Le Photochrome était très populaire autour des années 1890. Alors que la photographie en vraie couleurs ait été déjà développée pour la première fois, elle était encore peu pratiquée sur le plan commercial. Le procédé a remporté une médaille d’or à l’Exposition Universelle de Paris en 1889. Ainsi qu’il a été exporté aux États-Unis via la Detroit Publishing Company en 1897. Celle-ci produisait jusqu’à sept millions de tirages photochromiques au cours de certaines années et proposait dix à trente mille vues différentes. Au début du XXe siècle, les photochromes se vendaient énormément dans les sites touristiques, notamment au Moyen-Orient qui fascinait les Européens. Les thématiques abordées, le plus souvent, étaient de grands monuments, des paysages, des événements notables et la vie quotidienne exotiques.
Au XIXe siècle, avec l’ouverture de l’Empire Ottoman, la Palestine, conjuguée à l’invention de la photographie, suscitait un enthousiasme considérable des Européens. Car, pour eux, la Palestine était considérée comme un paradis retrouvé. La reconnaissance du pays a déjà commencé à partir de la campagne d’Égypte de Bonaparte (1798-1801). Les scientifiques accompagnés s’y sont plongés pour compléter la 1ère cartographie de la province. D’ailleurs, les récits sur ce territoire ont été établis notamment par François-René de Châteaubriand (1768-1848). Bon nombre de touristes européens et les photographes « voyageurs » affluaient tout naturellement en Palestine. Ceux-ci, au premier rang, étaient d’abord mandatés par des institutions ou des organisations scientifiques. Leur objectif ne reposait pas sur la restitution du réel tel que le pays se présentait mais sur l’établissement des images très présentes dans l’imaginaire des Occidentaux sur la Palestine. Ils accomplissaient leur travail avec autant de passions afin de témoigner d’une réalité palestinienne risquée de disparaître devant une massive influence de l’Occident malgré les conditions pénibles et dangereuses en Palestine.
Les photographes arméniens réalisaient des prises de vue sur tous les paysages du Moyen-Orient, de Constantinople au Caire. Ils transmettaient une chronique de la société orientale du XIXe siècle à travers leurs clichés. Au départ, cette pratique s’est généralisée au sein des monastères, par exemple, les moines Garabédian et Krikorian au monastère Saint-James de Jérusalem, les Guiragossian ou Sarafian de Beyrouth et Halladjian d’Haïffa. Les plus célèbres photographes arméniens au XIXe siècle étaient les trois frères Abdullah, Hovsep (1830-1908), Viçen (1820-1902) et Kevork (1839-1918). Ils ont géré un studio, racheté à un chimiste allemand en 1858, sous le nom d’« Abdullah Frères ».

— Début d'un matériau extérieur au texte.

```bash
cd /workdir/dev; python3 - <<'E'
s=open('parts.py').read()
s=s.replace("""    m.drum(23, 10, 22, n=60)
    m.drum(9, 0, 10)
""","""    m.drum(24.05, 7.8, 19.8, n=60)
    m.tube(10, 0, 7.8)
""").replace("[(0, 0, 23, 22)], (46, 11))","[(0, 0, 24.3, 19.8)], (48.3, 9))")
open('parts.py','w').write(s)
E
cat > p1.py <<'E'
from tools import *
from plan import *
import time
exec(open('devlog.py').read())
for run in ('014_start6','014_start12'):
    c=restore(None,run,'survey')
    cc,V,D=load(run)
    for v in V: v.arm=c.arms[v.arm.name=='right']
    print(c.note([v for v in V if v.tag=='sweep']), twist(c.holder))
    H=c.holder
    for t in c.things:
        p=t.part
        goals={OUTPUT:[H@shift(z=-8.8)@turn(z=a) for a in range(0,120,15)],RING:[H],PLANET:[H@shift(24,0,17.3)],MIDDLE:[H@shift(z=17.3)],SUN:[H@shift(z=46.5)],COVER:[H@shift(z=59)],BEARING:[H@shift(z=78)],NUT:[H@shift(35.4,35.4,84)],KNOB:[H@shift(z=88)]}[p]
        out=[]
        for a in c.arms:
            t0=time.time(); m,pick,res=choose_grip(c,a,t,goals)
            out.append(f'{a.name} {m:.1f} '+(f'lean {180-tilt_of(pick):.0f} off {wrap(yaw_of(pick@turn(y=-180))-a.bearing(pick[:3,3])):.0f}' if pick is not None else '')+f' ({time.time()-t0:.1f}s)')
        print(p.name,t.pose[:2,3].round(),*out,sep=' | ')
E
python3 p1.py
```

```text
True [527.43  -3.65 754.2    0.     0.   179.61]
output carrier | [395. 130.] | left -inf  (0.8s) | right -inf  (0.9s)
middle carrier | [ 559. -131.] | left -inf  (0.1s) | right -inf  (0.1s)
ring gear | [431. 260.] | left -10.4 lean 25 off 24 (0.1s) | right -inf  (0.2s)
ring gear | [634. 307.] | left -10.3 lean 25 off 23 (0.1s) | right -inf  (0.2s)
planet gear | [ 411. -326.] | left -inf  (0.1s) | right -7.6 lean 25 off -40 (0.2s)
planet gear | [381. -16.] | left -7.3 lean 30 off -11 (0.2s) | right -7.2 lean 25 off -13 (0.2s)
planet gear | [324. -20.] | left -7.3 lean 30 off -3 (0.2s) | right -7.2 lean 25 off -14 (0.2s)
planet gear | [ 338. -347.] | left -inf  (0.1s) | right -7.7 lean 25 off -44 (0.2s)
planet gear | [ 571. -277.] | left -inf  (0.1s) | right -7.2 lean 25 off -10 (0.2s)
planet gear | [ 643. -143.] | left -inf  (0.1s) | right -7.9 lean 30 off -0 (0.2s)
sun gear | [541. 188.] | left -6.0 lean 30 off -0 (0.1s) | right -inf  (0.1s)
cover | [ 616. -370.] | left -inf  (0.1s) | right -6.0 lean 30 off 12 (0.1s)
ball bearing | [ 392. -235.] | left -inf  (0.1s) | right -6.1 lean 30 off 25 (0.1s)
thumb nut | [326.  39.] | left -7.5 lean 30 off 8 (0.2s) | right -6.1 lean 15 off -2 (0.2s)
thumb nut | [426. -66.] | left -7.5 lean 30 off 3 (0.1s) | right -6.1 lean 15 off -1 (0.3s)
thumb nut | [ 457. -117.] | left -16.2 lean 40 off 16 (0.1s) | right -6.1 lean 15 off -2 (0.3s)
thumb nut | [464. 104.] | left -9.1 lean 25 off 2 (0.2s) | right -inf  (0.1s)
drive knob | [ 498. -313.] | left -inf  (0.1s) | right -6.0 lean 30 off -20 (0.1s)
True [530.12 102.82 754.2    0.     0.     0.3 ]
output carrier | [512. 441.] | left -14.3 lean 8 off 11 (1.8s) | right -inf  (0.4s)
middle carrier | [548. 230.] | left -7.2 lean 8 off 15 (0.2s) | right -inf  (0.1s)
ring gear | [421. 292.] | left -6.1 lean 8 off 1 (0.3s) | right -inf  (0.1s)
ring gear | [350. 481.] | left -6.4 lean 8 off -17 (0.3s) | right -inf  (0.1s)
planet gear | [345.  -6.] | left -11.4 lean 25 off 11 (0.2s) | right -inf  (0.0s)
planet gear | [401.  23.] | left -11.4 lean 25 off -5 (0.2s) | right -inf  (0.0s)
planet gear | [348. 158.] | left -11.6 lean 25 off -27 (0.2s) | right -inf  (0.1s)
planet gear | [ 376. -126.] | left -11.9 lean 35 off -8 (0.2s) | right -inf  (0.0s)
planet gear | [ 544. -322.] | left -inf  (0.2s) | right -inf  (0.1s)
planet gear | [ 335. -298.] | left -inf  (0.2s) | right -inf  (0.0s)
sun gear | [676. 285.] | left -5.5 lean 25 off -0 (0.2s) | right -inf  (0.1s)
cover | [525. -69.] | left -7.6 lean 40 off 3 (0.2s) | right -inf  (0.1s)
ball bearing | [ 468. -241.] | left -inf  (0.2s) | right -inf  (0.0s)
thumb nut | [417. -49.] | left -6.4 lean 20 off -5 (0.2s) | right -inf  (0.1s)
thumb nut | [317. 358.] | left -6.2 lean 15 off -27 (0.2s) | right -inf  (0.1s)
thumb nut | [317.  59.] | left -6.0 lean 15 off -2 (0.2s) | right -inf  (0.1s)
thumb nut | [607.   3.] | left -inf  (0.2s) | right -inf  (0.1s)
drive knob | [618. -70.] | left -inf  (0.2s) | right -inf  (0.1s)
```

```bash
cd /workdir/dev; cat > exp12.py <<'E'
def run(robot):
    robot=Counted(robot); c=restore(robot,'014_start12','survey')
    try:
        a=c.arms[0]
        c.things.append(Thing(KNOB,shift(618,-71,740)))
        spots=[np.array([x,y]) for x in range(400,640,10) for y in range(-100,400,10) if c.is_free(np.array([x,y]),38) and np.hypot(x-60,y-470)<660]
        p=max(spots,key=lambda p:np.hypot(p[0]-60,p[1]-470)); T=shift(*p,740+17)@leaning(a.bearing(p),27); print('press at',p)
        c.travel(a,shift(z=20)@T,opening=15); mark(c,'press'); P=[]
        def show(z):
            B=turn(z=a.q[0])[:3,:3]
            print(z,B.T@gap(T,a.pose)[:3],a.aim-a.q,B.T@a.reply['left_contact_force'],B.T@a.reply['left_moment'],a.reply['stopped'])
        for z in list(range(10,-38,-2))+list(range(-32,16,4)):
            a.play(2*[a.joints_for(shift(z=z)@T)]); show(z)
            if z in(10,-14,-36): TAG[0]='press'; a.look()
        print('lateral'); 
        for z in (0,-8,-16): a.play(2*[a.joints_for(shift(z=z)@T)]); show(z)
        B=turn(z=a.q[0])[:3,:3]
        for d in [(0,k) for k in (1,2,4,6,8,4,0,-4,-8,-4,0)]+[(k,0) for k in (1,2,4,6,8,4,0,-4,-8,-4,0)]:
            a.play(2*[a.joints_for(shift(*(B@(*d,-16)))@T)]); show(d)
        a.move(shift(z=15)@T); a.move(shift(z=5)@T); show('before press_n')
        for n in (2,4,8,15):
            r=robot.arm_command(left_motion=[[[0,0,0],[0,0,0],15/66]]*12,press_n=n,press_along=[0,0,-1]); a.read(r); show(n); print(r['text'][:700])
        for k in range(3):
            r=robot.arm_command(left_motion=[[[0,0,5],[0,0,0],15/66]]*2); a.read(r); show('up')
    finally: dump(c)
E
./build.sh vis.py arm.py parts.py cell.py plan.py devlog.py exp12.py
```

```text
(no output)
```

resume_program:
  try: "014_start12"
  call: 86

D’autres studios de photographie existaient à Jérusalem dans le quartier arménien. Un des plus importants est le studio Elia Photo Service (Famille Kahvedjian) qui existe depuis 1924. Le studio gère les photos prises par Elia Kahvedjian (1910-1999) mais aussi celles d’autres photographes célèbres. Certaines photographies datent de 1860. Toutes les photographies du studio servent de témoignage historique sur Jérusalem et ses alentours.
En Europe, l’admiration vers l’Orient était entretenue et amplifiée par ces milliers de photographies venues de Palestine qui se vendaient à l’unité ou en album, mais se diffusaient aussi dans des revues comme l’Illustration (1843-1944) ou Le Tour du monde (1860-1914). Plus le standard de qualité était élevé de la part d’une nouvelle clientèle de touristes, plus on avait forte envie d’avoir les photographies en couleurs. Dans des années 1880, le Photochrome est enfin né pour satisfaire ces demandes.